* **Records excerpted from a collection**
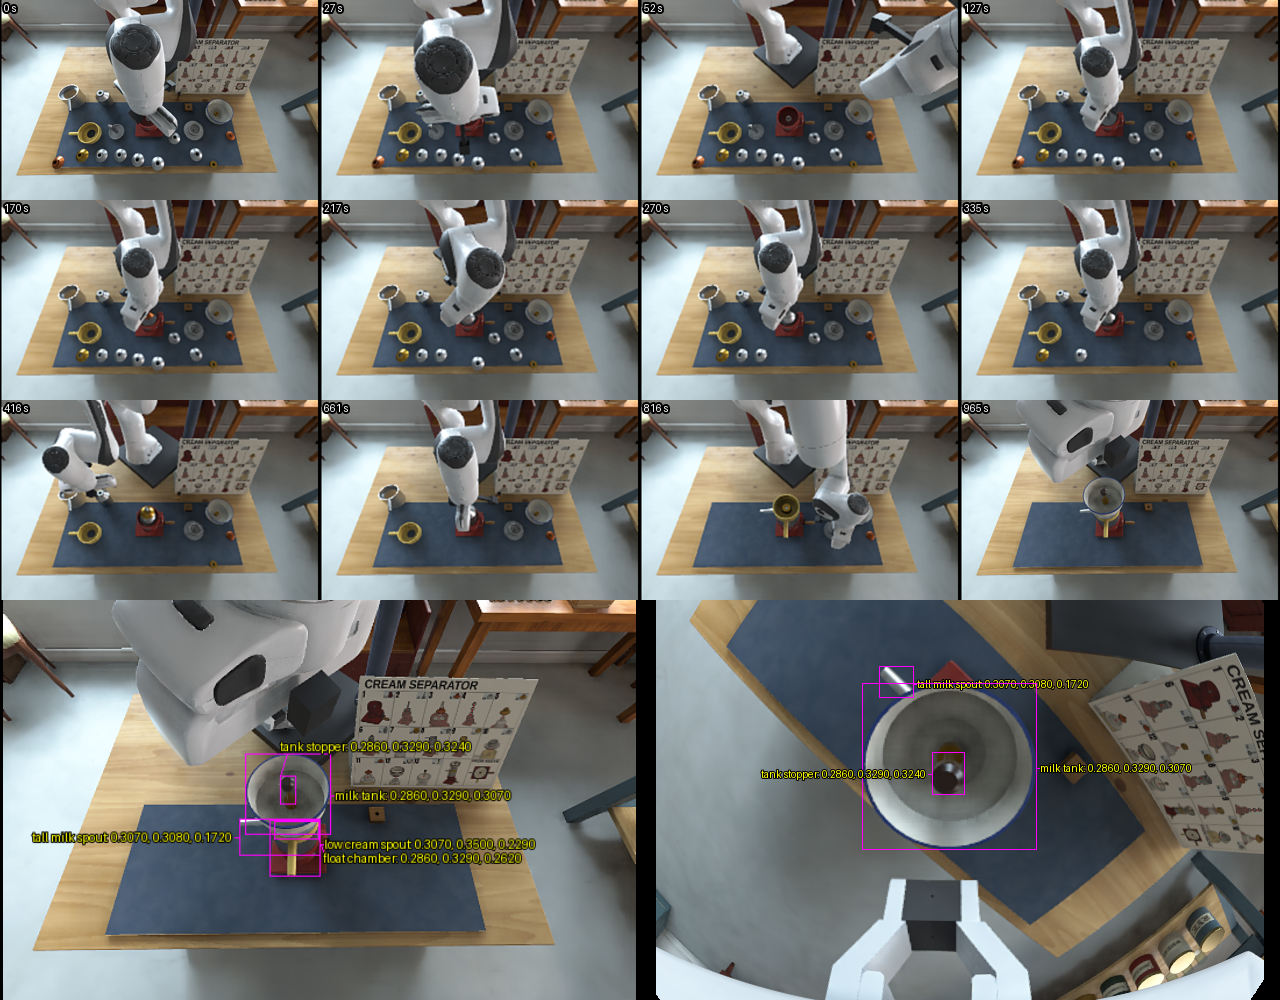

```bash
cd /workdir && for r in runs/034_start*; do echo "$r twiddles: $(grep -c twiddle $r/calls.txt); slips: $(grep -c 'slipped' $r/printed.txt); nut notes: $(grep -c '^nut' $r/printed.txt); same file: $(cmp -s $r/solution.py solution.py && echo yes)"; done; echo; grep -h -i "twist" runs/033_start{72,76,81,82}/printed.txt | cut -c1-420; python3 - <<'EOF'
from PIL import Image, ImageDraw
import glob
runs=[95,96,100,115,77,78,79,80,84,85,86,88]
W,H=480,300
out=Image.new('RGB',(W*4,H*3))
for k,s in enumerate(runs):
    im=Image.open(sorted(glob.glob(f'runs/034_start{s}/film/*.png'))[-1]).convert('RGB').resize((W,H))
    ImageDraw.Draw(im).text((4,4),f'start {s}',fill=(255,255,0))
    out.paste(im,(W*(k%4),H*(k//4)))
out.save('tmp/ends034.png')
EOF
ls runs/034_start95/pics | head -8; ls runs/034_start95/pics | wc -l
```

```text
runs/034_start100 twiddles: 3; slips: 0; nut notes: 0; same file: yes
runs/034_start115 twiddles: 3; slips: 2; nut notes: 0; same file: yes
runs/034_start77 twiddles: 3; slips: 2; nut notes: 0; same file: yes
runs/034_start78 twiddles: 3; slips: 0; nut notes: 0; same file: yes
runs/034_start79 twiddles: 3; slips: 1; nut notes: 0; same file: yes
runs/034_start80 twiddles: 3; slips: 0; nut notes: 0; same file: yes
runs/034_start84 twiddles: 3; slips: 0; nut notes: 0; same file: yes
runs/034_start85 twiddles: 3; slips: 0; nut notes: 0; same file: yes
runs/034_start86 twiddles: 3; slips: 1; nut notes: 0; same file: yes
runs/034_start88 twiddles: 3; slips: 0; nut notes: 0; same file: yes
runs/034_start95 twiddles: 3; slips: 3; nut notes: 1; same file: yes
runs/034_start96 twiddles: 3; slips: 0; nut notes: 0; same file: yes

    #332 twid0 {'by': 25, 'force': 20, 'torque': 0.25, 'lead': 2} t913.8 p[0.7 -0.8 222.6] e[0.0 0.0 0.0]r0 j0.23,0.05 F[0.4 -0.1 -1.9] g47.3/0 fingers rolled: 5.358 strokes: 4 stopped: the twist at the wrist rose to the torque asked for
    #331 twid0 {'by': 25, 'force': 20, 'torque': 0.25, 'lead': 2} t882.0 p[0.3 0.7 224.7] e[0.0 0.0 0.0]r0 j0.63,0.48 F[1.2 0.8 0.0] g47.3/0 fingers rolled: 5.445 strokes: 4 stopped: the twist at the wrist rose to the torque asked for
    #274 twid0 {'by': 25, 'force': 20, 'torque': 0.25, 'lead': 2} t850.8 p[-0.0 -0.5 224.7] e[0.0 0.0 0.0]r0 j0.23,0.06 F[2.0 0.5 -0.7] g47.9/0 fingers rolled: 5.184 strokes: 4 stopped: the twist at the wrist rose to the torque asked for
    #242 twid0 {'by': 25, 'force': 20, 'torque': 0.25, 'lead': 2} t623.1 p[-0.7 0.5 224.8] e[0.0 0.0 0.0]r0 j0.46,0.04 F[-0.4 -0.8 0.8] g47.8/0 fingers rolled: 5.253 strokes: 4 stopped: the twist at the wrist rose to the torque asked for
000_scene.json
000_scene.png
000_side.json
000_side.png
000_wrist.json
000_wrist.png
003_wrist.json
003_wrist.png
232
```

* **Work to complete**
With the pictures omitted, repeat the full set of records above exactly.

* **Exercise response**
```bash
cd /workdir && for r in runs/034_start*; do echo "$r twiddles: $(grep -c twiddle $r/calls.txt); slips: $(grep -c 'slipped' $r/printed.txt); nut notes: $(grep -c '^nut' $r/printed.txt); same file: $(cmp -s $r/solution.py solution.py && echo yes)"; done; echo; grep -h -i "twist" runs/033_start{72,76,81,82}/printed.txt | cut -c1-420; python3 - <<'EOF'
from PIL import Image, ImageDraw
import glob
runs=[95,96,100,115,77,78,79,80,84,85,86,88]
W,H=480,300
out=Image.new('RGB',(W*4,H*3))
for k,s in enumerate(runs):
    im=Image.open(sorted(glob.glob(f'runs/034_start{s}/film/*.png'))[-1]).convert('RGB').resize((W,H))
    ImageDraw.Draw(im).text((4,4),f'start {s}',fill=(255,255,0))
    out.paste(im,(W*(k%4),H*(k//4)))
out.save('tmp/ends034.png')
EOF
ls runs/034_start95/pics | head -8; ls runs/034_start95/pics | wc -l
```

```text
runs/034_start100 twiddles: 3; slips: 0; nut notes: 0; same file: yes
runs/034_start115 twiddles: 3; slips: 2; nut notes: 0; same file: yes
runs/034_start77 twiddles: 3; slips: 2; nut notes: 0; same file: yes
runs/034_start78 twiddles: 3; slips: 0; nut notes: 0; same file: yes
runs/034_start79 twiddles: 3; slips: 1; nut notes: 0; same file: yes
runs/034_start80 twiddles: 3; slips: 0; nut notes: 0; same file: yes
runs/034_start84 twiddles: 3; slips: 0; nut notes: 0; same file: yes
runs/034_start85 twiddles: 3; slips: 0; nut notes: 0; same file: yes
runs/034_start86 twiddles: 3; slips: 1; nut notes: 0; same file: yes
runs/034_start88 twiddles: 3; slips: 0; nut notes: 0; same file: yes
runs/034_start95 twiddles: 3; slips: 3; nut notes: 1; same file: yes
runs/034_start96 twiddles: 3; slips: 0; nut notes: 0; same file: yes

    #332 twid0 {'by': 25, 'force': 20, 'torque': 0.25, 'lead': 2} t913.8 p[0.7 -0.8 222.6] e[0.0 0.0 0.0]r0 j0.23,0.05 F[0.4 -0.1 -1.9] g47.3/0 fingers rolled: 5.358 strokes: 4 stopped: the twist at the wrist rose to the torque asked for
    #331 twid0 {'by': 25, 'force': 20, 'torque': 0.25, 'lead': 2} t882.0 p[0.3 0.7 224.7] e[0.0 0.0 0.0]r0 j0.63,0.48 F[1.2 0.8 0.0] g47.3/0 fingers rolled: 5.445 strokes: 4 stopped: the twist at the wrist rose to the torque asked for
    #274 twid0 {'by': 25, 'force': 20, 'torque': 0.25, 'lead': 2} t850.8 p[-0.0 -0.5 224.7] e[0.0 0.0 0.0]r0 j0.23,0.06 F[2.0 0.5 -0.7] g47.9/0 fingers rolled: 5.184 strokes: 4 stopped: the twist at the wrist rose to the torque asked for
    #242 twid0 {'by': 25, 'force': 20, 'torque': 0.25, 'lead': 2} t623.1 p[-0.7 0.5 224.8] e[0.0 0.0 0.0]r0 j0.46,0.04 F[-0.4 -0.8 0.8] g47.8/0 fingers rolled: 5.253 strokes: 4 stopped: the twist at the wrist rose to the torque asked for
000_scene.json
000_scene.png
000_side.json
000_side.png
000_wrist.json
000_wrist.png
003_wrist.json
003_wrist.png
232
```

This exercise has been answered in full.